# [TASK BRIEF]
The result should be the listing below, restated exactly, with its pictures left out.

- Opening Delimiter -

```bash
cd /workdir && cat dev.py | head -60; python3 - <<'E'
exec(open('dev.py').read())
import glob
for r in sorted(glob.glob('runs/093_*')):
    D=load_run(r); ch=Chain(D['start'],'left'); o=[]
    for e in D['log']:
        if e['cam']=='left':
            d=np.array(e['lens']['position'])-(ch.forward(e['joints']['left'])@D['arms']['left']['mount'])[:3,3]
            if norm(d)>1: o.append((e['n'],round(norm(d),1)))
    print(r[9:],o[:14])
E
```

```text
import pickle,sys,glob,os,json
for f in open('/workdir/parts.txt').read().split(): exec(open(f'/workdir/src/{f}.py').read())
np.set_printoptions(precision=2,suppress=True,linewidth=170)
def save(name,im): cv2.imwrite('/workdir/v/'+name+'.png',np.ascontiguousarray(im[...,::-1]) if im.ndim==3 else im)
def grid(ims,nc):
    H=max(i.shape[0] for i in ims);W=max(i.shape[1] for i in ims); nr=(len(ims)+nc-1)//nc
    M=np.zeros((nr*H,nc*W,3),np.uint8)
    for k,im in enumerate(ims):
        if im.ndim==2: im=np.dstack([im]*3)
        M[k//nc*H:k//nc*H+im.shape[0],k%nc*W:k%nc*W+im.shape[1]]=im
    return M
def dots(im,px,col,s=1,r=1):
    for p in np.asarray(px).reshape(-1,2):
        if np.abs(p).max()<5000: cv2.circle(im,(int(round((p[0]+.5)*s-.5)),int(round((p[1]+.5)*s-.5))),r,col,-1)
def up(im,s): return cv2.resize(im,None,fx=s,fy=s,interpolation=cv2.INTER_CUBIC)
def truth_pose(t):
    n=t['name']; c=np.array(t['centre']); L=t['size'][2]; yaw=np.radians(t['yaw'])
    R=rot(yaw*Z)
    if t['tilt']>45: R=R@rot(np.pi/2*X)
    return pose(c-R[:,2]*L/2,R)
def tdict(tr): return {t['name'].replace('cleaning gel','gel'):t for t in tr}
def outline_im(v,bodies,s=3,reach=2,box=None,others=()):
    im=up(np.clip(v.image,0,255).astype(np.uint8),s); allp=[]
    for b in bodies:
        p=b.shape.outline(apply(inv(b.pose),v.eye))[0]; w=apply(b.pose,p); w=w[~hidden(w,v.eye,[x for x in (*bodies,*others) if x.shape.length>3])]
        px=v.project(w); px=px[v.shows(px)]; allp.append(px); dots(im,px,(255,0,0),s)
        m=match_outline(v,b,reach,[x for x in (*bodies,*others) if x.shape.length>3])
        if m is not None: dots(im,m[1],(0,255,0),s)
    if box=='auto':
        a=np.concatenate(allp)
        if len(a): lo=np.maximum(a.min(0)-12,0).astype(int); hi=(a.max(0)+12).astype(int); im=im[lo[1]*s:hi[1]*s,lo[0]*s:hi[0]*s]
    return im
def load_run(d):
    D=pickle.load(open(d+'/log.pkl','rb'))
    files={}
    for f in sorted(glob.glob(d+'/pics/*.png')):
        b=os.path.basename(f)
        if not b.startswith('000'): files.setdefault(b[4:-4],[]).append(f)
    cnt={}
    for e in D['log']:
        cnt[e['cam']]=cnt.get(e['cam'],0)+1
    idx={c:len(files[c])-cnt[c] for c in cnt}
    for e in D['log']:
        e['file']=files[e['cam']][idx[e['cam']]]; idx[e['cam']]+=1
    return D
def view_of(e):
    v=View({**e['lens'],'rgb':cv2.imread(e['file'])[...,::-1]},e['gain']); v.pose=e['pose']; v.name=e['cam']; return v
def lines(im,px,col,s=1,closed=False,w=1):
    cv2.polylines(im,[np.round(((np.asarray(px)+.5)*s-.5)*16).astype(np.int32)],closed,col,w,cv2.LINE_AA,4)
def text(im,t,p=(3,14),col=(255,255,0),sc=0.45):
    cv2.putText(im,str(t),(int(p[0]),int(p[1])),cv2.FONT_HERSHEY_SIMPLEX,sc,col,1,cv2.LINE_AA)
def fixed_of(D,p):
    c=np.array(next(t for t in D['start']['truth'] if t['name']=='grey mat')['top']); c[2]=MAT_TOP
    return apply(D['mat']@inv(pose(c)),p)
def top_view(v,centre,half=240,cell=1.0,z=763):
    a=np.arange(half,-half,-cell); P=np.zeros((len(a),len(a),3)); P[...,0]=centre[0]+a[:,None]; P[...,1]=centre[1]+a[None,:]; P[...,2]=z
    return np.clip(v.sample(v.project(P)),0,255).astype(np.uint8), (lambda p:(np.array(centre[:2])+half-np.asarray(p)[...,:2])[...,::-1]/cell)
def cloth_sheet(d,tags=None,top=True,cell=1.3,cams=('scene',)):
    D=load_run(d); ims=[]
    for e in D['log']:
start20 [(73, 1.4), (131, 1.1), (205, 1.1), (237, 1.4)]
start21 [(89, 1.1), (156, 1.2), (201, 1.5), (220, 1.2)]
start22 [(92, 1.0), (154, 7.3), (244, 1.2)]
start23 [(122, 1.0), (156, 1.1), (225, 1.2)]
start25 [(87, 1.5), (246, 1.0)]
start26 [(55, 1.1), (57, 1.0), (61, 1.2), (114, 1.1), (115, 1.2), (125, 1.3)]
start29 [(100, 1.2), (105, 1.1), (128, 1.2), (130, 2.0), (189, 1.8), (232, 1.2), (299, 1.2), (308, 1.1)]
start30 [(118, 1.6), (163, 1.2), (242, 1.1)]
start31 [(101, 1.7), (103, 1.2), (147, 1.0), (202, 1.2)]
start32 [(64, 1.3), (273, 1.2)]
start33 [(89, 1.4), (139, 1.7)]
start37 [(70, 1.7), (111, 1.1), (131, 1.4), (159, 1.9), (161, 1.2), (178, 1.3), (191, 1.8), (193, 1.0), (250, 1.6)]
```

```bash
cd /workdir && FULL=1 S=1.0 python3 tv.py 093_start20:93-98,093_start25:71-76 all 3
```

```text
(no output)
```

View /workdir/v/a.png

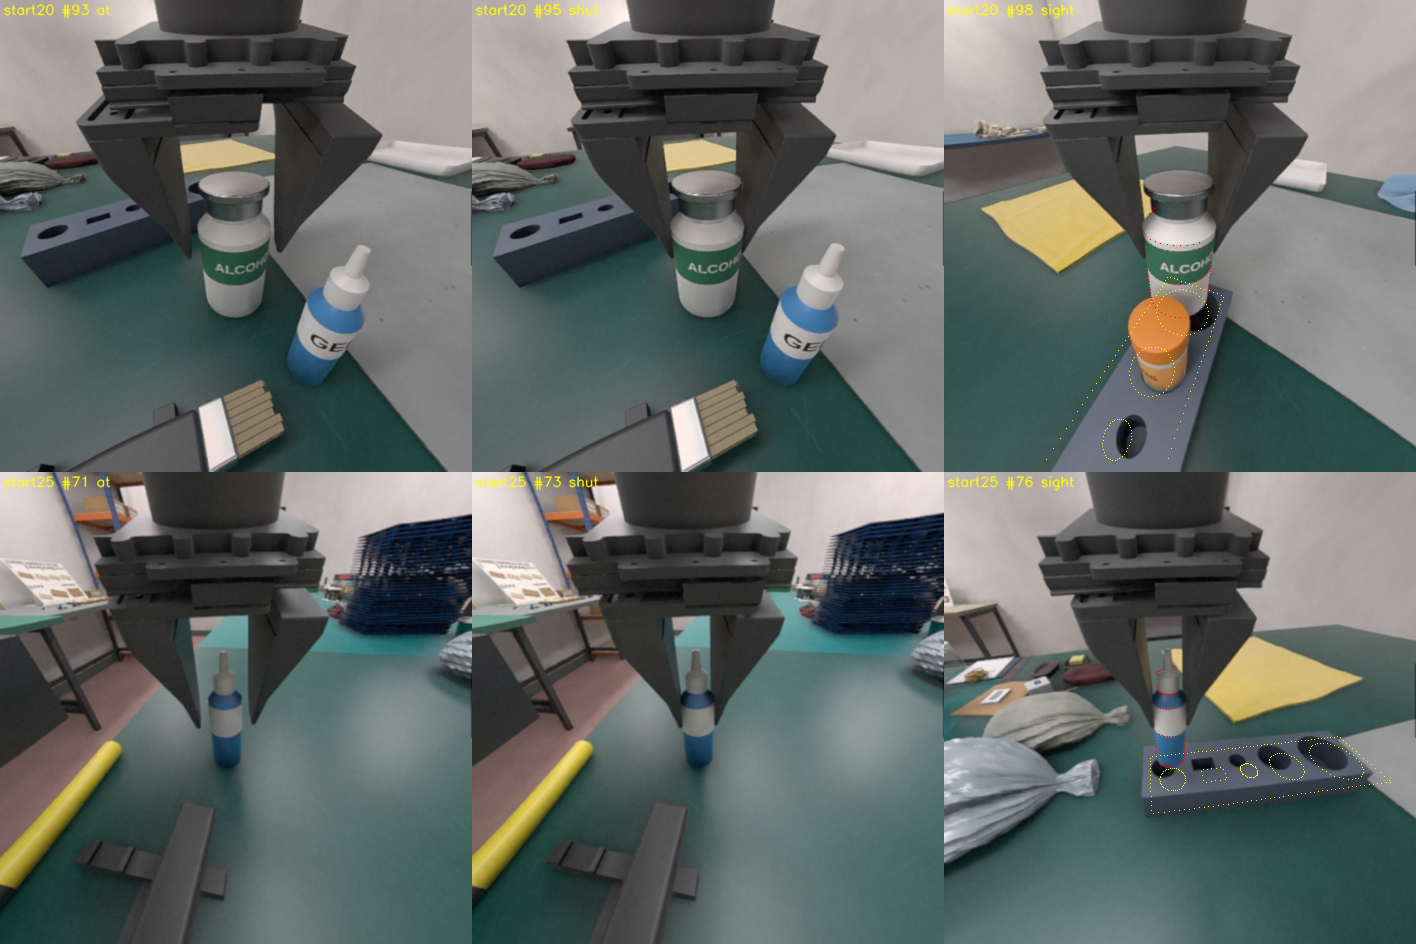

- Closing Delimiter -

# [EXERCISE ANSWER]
```bash
cd /workdir && cat dev.py | head -60; python3 - <<'E'
exec(open('dev.py').read())
import glob
for r in sorted(glob.glob('runs/093_*')):
    D=load_run(r); ch=Chain(D['start'],'left'); o=[]
    for e in D['log']:
        if e['cam']=='left':
            d=np.array(e['lens']['position'])-(ch.forward(e['joints']['left'])@D['arms']['left']['mount'])[:3,3]
            if norm(d)>1: o.append((e['n'],round(norm(d),1)))
    print(r[9:],o[:14])
E
```

```text
import pickle,sys,glob,os,json
for f in open('/workdir/parts.txt').read().split(): exec(open(f'/workdir/src/{f}.py').read())
np.set_printoptions(precision=2,suppress=True,linewidth=170)
def save(name,im): cv2.imwrite('/workdir/v/'+name+'.png',np.ascontiguousarray(im[...,::-1]) if im.ndim==3 else im)
def grid(ims,nc):
    H=max(i.shape[0] for i in ims);W=max(i.shape[1] for i in ims); nr=(len(ims)+nc-1)//nc
    M=np.zeros((nr*H,nc*W,3),np.uint8)
    for k,im in enumerate(ims):
        if im.ndim==2: im=np.dstack([im]*3)
        M[k//nc*H:k//nc*H+im.shape[0],k%nc*W:k%nc*W+im.shape[1]]=im
    return M
def dots(im,px,col,s=1,r=1):
    for p in np.asarray(px).reshape(-1,2):
        if np.abs(p).max()<5000: cv2.circle(im,(int(round((p[0]+.5)*s-.5)),int(round((p[1]+.5)*s-.5))),r,col,-1)
def up(im,s): return cv2.resize(im,None,fx=s,fy=s,interpolation=cv2.INTER_CUBIC)
def truth_pose(t):
    n=t['name']; c=np.array(t['centre']); L=t['size'][2]; yaw=np.radians(t['yaw'])
    R=rot(yaw*Z)
    if t['tilt']>45: R=R@rot(np.pi/2*X)
    return pose(c-R[:,2]*L/2,R)
def tdict(tr): return {t['name'].replace('cleaning gel','gel'):t for t in tr}
def outline_im(v,bodies,s=3,reach=2,box=None,others=()):
    im=up(np.clip(v.image,0,255).astype(np.uint8),s); allp=[]
    for b in bodies:
        p=b.shape.outline(apply(inv(b.pose),v.eye))[0]; w=apply(b.pose,p); w=w[~hidden(w,v.eye,[x for x in (*bodies,*others) if x.shape.length>3])]
        px=v.project(w); px=px[v.shows(px)]; allp.append(px); dots(im,px,(255,0,0),s)
        m=match_outline(v,b,reach,[x for x in (*bodies,*others) if x.shape.length>3])
        if m is not None: dots(im,m[1],(0,255,0),s)
    if box=='auto':
        a=np.concatenate(allp)
        if len(a): lo=np.maximum(a.min(0)-12,0).astype(int); hi=(a.max(0)+12).astype(int); im=im[lo[1]*s:hi[1]*s,lo[0]*s:hi[0]*s]
    return im
def load_run(d):
    D=pickle.load(open(d+'/log.pkl','rb'))
    files={}
    for f in sorted(glob.glob(d+'/pics/*.png')):
        b=os.path.basename(f)
        if not b.startswith('000'): files.setdefault(b[4:-4],[]).append(f)
    cnt={}
    for e in D['log']:
        cnt[e['cam']]=cnt.get(e['cam'],0)+1
    idx={c:len(files[c])-cnt[c] for c in cnt}
    for e in D['log']:
        e['file']=files[e['cam']][idx[e['cam']]]; idx[e['cam']]+=1
    return D
def view_of(e):
    v=View({**e['lens'],'rgb':cv2.imread(e['file'])[...,::-1]},e['gain']); v.pose=e['pose']; v.name=e['cam']; return v
def lines(im,px,col,s=1,closed=False,w=1):
    cv2.polylines(im,[np.round(((np.asarray(px)+.5)*s-.5)*16).astype(np.int32)],closed,col,w,cv2.LINE_AA,4)
def text(im,t,p=(3,14),col=(255,255,0),sc=0.45):
    cv2.putText(im,str(t),(int(p[0]),int(p[1])),cv2.FONT_HERSHEY_SIMPLEX,sc,col,1,cv2.LINE_AA)
def fixed_of(D,p):
    c=np.array(next(t for t in D['start']['truth'] if t['name']=='grey mat')['top']); c[2]=MAT_TOP
    return apply(D['mat']@inv(pose(c)),p)
def top_view(v,centre,half=240,cell=1.0,z=763):
    a=np.arange(half,-half,-cell); P=np.zeros((len(a),len(a),3)); P[...,0]=centre[0]+a[:,None]; P[...,1]=centre[1]+a[None,:]; P[...,2]=z
    return np.clip(v.sample(v.project(P)),0,255).astype(np.uint8), (lambda p:(np.array(centre[:2])+half-np.asarray(p)[...,:2])[...,::-1]/cell)
def cloth_sheet(d,tags=None,top=True,cell=1.3,cams=('scene',)):
    D=load_run(d); ims=[]
    for e in D['log']:
start20 [(73, 1.4), (131, 1.1), (205, 1.1), (237, 1.4)]
start21 [(89, 1.1), (156, 1.2), (201, 1.5), (220, 1.2)]
start22 [(92, 1.0), (154, 7.3), (244, 1.2)]
start23 [(122, 1.0), (156, 1.1), (225, 1.2)]
start25 [(87, 1.5), (246, 1.0)]
start26 [(55, 1.1), (57, 1.0), (61, 1.2), (114, 1.1), (115, 1.2), (125, 1.3)]
start29 [(100, 1.2), (105, 1.1), (128, 1.2), (130, 2.0), (189, 1.8), (232, 1.2), (299, 1.2), (308, 1.1)]
start30 [(118, 1.6), (163, 1.2), (242, 1.1)]
start31 [(101, 1.7), (103, 1.2), (147, 1.0), (202, 1.2)]
start32 [(64, 1.3), (273, 1.2)]
start33 [(89, 1.4), (139, 1.7)]
start37 [(70, 1.7), (111, 1.1), (131, 1.4), (159, 1.9), (161, 1.2), (178, 1.3), (191, 1.8), (193, 1.0), (250, 1.6)]
```

```bash
cd /workdir && FULL=1 S=1.0 python3 tv.py 093_start20:93-98,093_start25:71-76 all 3
```

```text
(no output)
```

View /workdir/v/a.png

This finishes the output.